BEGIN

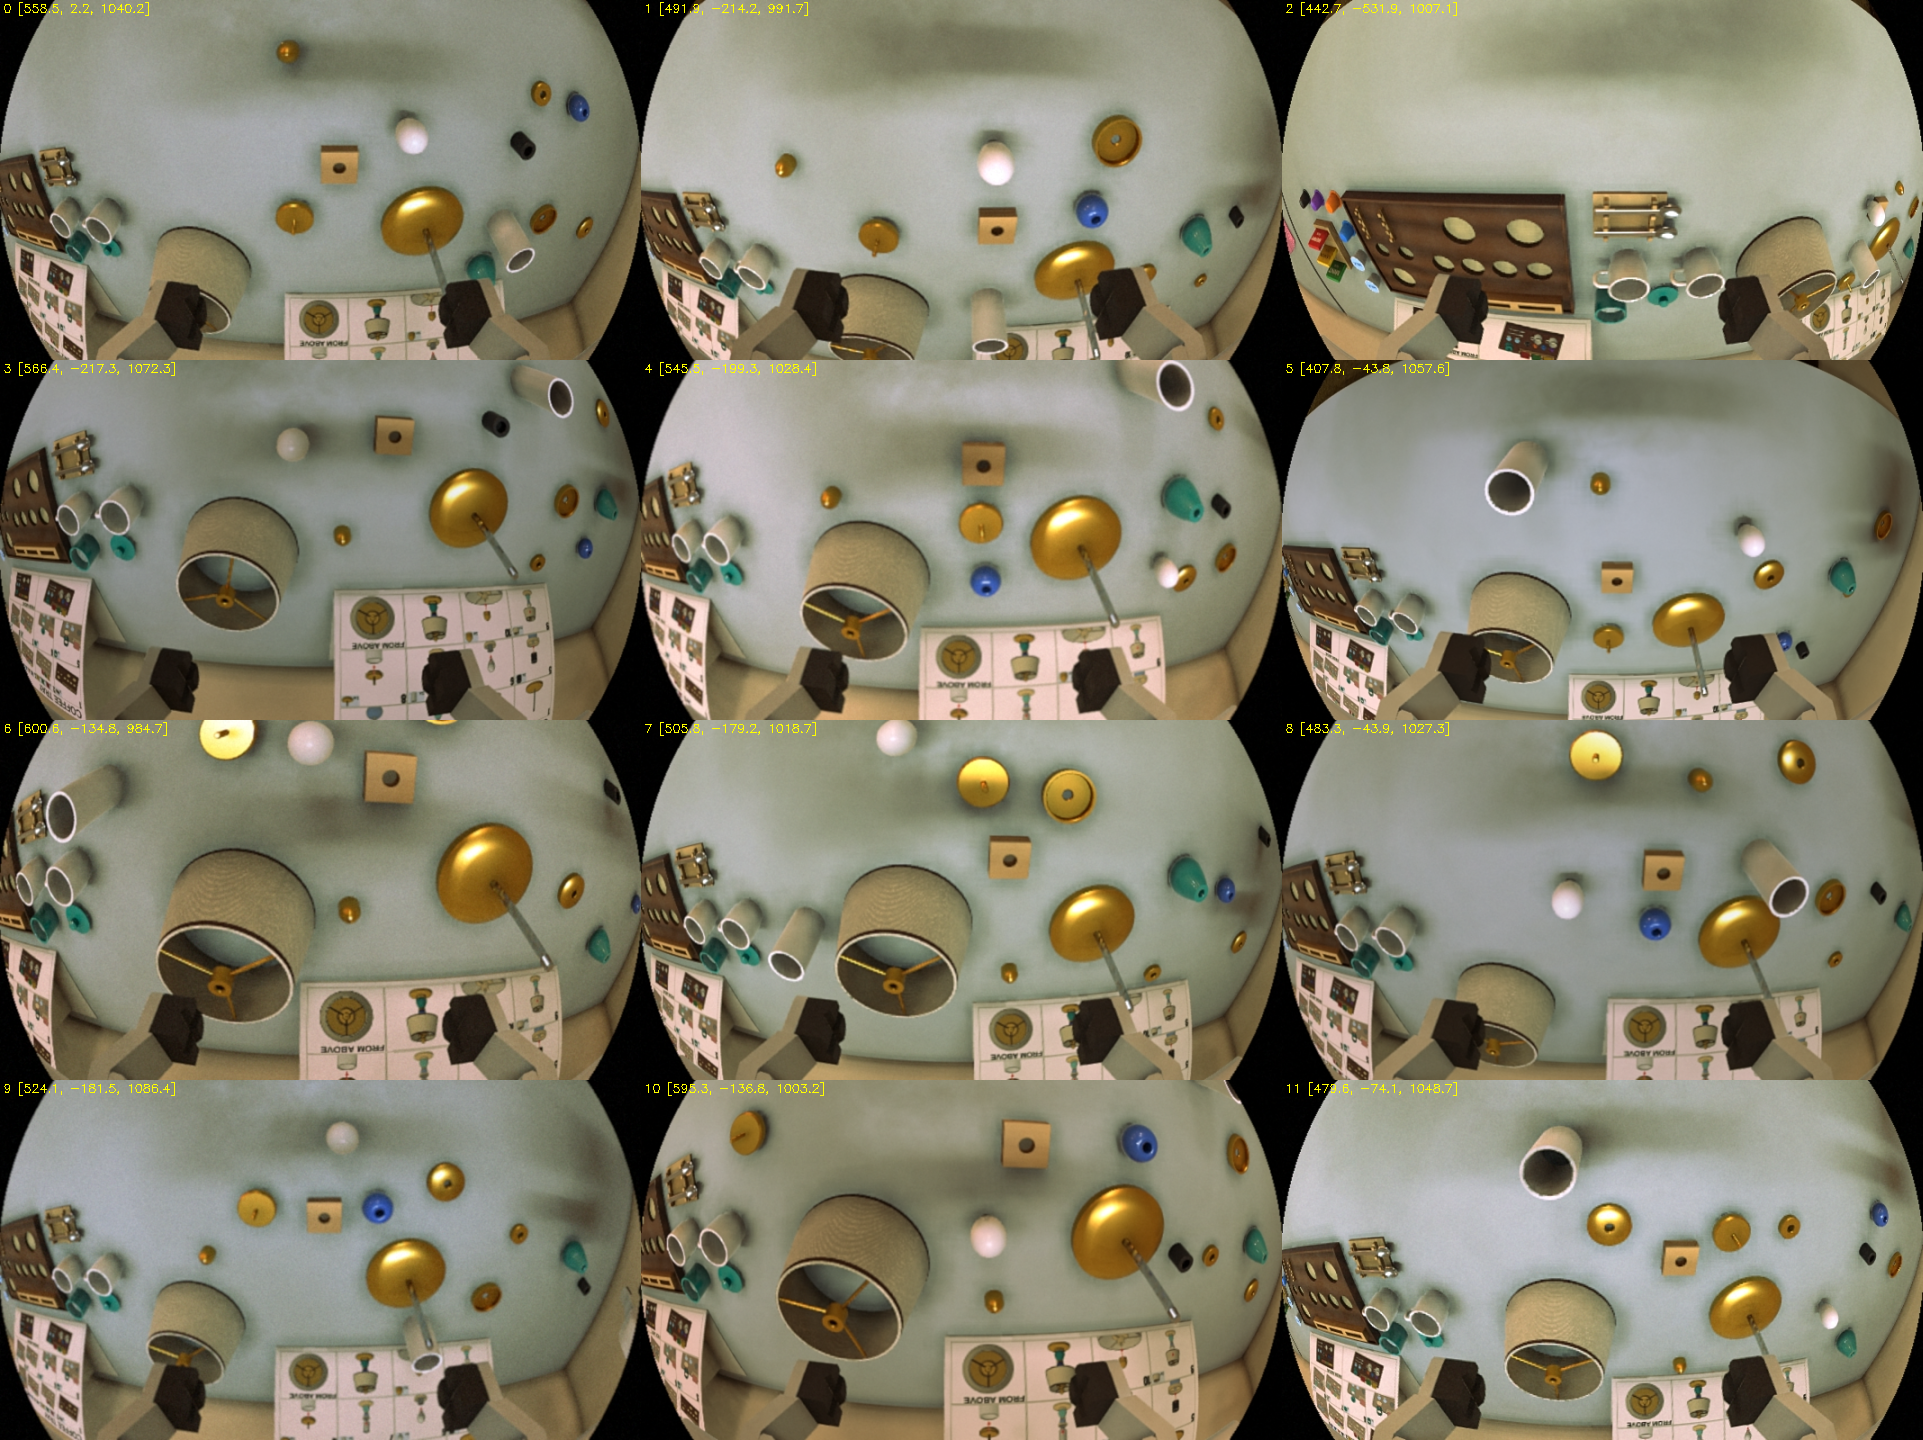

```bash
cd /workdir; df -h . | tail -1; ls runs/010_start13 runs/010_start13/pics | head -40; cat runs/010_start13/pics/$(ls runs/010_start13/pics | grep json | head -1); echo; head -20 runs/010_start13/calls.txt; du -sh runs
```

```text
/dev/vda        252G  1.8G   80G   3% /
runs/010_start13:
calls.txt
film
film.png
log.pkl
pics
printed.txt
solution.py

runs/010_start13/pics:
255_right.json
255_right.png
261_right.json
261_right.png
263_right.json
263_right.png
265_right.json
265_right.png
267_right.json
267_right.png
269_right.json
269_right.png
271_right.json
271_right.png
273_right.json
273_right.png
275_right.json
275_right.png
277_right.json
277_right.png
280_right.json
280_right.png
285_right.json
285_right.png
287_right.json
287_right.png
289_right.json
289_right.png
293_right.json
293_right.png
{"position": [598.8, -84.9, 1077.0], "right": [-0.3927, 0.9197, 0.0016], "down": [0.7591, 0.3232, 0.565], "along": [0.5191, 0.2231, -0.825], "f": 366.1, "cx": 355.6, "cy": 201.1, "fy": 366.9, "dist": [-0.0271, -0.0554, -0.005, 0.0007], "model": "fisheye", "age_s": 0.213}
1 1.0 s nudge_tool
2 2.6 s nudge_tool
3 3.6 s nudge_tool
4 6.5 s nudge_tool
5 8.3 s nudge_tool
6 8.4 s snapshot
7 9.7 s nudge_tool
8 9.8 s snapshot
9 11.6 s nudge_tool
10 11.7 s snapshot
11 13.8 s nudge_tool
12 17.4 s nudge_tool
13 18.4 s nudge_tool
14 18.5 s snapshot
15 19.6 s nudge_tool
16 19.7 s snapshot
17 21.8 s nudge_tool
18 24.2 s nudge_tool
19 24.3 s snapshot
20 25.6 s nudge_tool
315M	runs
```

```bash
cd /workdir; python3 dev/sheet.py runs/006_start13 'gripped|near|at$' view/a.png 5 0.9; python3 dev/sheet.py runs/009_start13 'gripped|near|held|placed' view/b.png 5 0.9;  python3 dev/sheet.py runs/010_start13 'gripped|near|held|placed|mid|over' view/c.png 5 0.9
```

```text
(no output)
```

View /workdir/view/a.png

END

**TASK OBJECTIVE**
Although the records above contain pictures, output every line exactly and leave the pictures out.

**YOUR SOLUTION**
```bash
cd /workdir; df -h . | tail -1; ls runs/010_start13 runs/010_start13/pics | head -40; cat runs/010_start13/pics/$(ls runs/010_start13/pics | grep json | head -1); echo; head -20 runs/010_start13/calls.txt; du -sh runs
```

```text
/dev/vda        252G  1.8G   80G   3% /
runs/010_start13:
calls.txt
film
film.png
log.pkl
pics
printed.txt
solution.py

runs/010_start13/pics:
255_right.json
255_right.png
261_right.json
261_right.png
263_right.json
263_right.png
265_right.json
265_right.png
267_right.json
267_right.png
269_right.json
269_right.png
271_right.json
271_right.png
273_right.json
273_right.png
275_right.json
275_right.png
277_right.json
277_right.png
280_right.json
280_right.png
285_right.json
285_right.png
287_right.json
287_right.png
289_right.json
289_right.png
293_right.json
293_right.png
{"position": [598.8, -84.9, 1077.0], "right": [-0.3927, 0.9197, 0.0016], "down": [0.7591, 0.3232, 0.565], "along": [0.5191, 0.2231, -0.825], "f": 366.1, "cx": 355.6, "cy": 201.1, "fy": 366.9, "dist": [-0.0271, -0.0554, -0.005, 0.0007], "model": "fisheye", "age_s": 0.213}
1 1.0 s nudge_tool
2 2.6 s nudge_tool
3 3.6 s nudge_tool
4 6.5 s nudge_tool
5 8.3 s nudge_tool
6 8.4 s snapshot
7 9.7 s nudge_tool
8 9.8 s snapshot
9 11.6 s nudge_tool
10 11.7 s snapshot
11 13.8 s nudge_tool
12 17.4 s nudge_tool
13 18.4 s nudge_tool
14 18.5 s snapshot
15 19.6 s nudge_tool
16 19.7 s snapshot
17 21.8 s nudge_tool
18 24.2 s nudge_tool
19 24.3 s snapshot
20 25.6 s nudge_tool
315M	runs
```

```bash
cd /workdir; python3 dev/sheet.py runs/006_start13 'gripped|near|at$' view/a.png 5 0.9; python3 dev/sheet.py runs/009_start13 'gripped|near|held|placed' view/b.png 5 0.9;  python3 dev/sheet.py runs/010_start13 'gripped|near|held|placed|mid|over' view/c.png 5 0.9
```

```text
(no output)
```

View /workdir/view/a.png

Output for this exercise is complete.